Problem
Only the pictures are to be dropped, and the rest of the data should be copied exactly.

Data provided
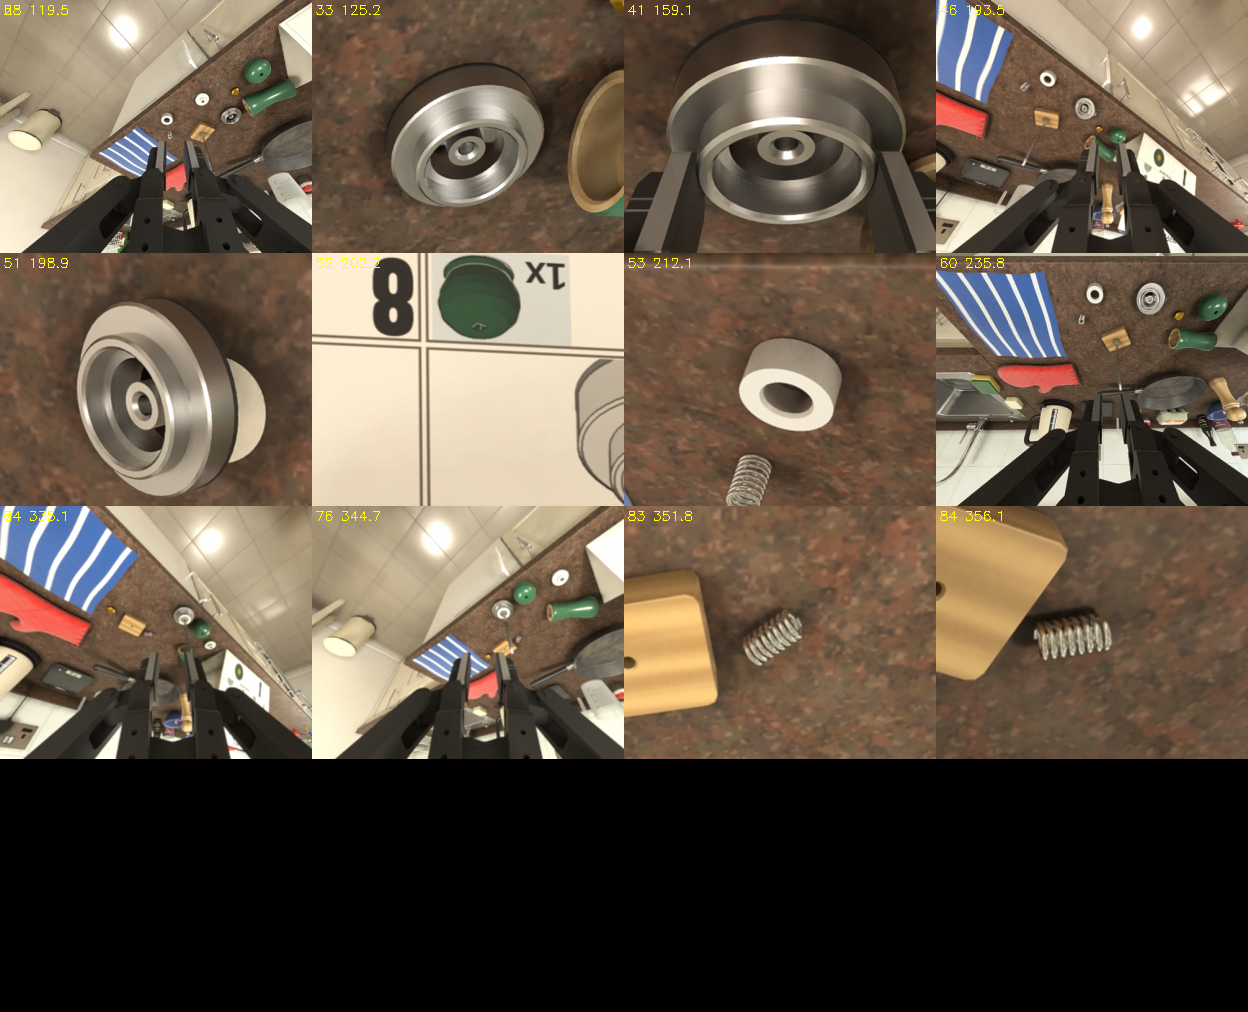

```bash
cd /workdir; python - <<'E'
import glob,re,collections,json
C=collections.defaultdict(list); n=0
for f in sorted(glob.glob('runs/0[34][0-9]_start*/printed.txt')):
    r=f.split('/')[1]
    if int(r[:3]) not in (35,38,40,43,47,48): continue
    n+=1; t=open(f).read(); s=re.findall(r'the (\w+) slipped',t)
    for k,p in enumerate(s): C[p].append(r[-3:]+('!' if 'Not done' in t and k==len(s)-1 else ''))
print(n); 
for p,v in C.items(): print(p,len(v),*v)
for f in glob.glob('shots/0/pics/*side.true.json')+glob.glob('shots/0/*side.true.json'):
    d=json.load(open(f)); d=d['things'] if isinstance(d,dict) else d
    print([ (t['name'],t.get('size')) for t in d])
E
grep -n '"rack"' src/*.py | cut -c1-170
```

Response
```bash
cd /workdir; python - <<'E'
import glob,re,collections,json
C=collections.defaultdict(list); n=0
for f in sorted(glob.glob('runs/0[34][0-9]_start*/printed.txt')):
    r=f.split('/')[1]
    if int(r[:3]) not in (35,38,40,43,47,48): continue
    n+=1; t=open(f).read(); s=re.findall(r'the (\w+) slipped',t)
    for k,p in enumerate(s): C[p].append(r[-3:]+('!' if 'Not done' in t and k==len(s)-1 else ''))
print(n); 
for p,v in C.items(): print(p,len(v),*v)
for f in glob.glob('shots/0/pics/*side.true.json')+glob.glob('shots/0/*side.true.json'):
    d=json.load(open(f)); d=d['things'] if isinstance(d,dict) else d
    print([ (t['name'],t.get('size')) for t in d])
E
grep -n '"rack"' src/*.py | cut -c1-170
```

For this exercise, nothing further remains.